Chapitre 1 : Le Dernier Spécialiste
Le silence qui régnait dans le domaine des Harrison n’avait rien de paisible. C’était un silence froid, lourd, aussi étouffant que les épais rideaux de velours qui retenaient la lumière du soleil de Nouvelle-Angleterre.
Pour Arthur Harrison, soixante-cinq ans, le silence était un échec.
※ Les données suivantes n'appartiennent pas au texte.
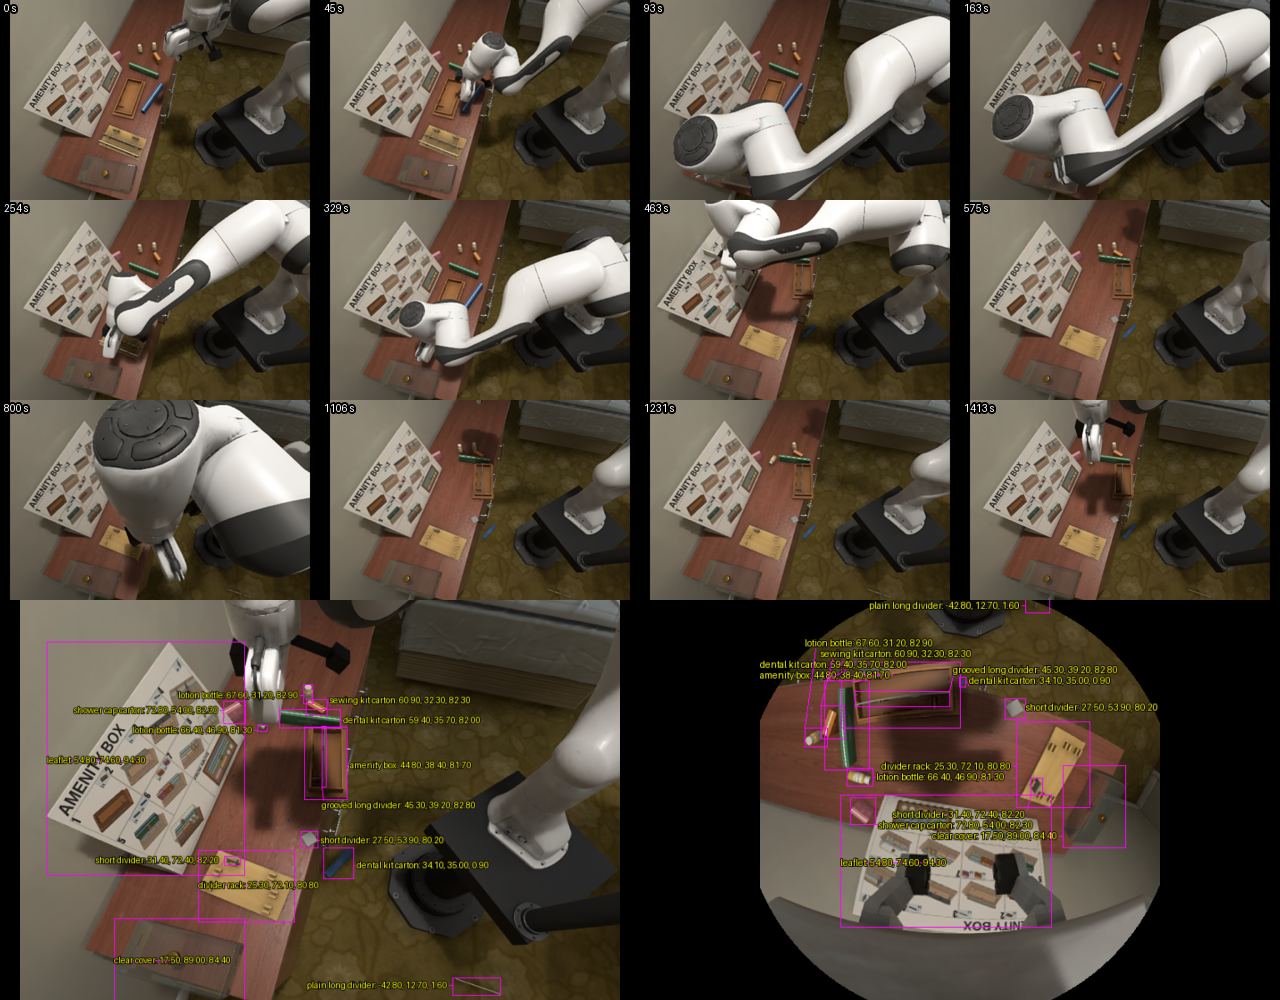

Un problème qu’on ne pouvait pas licencier, une négociation impossible à gagner, un bilan impossible à équilibrer.
Et depuis deux ans, cet échec avait pris la forme d’un enfant : son petit-fils.
Leo avait dix ans. Il n’avait pas prononcé un seul mot depuis le jour où il avait vu sa mère — la fille unique d’Arthur — s’effondrer sur le marbre poli du hall d’entrée.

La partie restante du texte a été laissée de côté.